Tuesday, May 28, 2013

New for Tuesday

I eagerly bought the Laura Marling album, on special on Amazon this week for $5.99.

And I'm looking forward to Eleanor Friedberger's latest, which is streaming this week on NPR Music. About "Personal Record":
As a vocalist, Friedberger's dryly flat affect has a slight tremble to it, with appealing plainspokenness to match arrangements like the one in "When I Knew," in which even the handclaps are muted. There's a lot of air in the sweet ballad "Echo or Encore" and elsewhere; she keeps enough spareness in these songs that when she switches up the formula — as in the lush choruses of "She's a Mirror," the bouncy strum of "Stare at the Sun" or the flashes of distortion in "Tomorrow Tomorrow" — the joys and surprises hit that much harder.
Camera Obscura's "Desire Lines" is also quite good. 
If there's been a legitimate gripe against Camera Obscura, it's that it pulled punches in the service of a caricature of emotion.

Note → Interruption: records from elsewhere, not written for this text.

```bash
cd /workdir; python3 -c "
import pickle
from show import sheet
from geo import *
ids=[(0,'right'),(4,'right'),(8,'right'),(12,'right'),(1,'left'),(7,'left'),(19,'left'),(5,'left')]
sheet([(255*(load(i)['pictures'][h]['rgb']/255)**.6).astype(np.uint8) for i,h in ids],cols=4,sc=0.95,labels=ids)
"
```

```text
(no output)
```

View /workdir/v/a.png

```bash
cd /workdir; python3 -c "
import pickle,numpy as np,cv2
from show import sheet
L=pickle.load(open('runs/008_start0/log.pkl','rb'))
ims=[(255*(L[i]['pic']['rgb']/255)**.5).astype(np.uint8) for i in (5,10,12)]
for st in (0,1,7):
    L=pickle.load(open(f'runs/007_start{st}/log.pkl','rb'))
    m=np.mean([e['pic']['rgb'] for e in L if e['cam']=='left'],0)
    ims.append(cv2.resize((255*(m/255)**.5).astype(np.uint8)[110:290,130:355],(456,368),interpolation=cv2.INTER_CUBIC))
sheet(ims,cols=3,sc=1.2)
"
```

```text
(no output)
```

Desire Lines is more confident and direct than anything in the band's catalog. In "Do It Again," it's clear what the "it" is: "You were insatiable / I was more than capable," Campbell sings. "Turn down the lights now / let's do it again." This from a woman who once sang, "I drowned my sorrows, slept around / when not in body, at least in mind."
Not that she's turned her back on cataloging minor moments that feel significant. Campbell's modesty is intact in "I Missed Your Party," in which she apologizes to a suitor for declining an invitation in favor of staying home to watch Flashdance, listen to and attempt to read Walt Whitman. On this album, lust and chastity sound like equally honest parts of the same whole. The combination makes Desire Lines sound like a career best.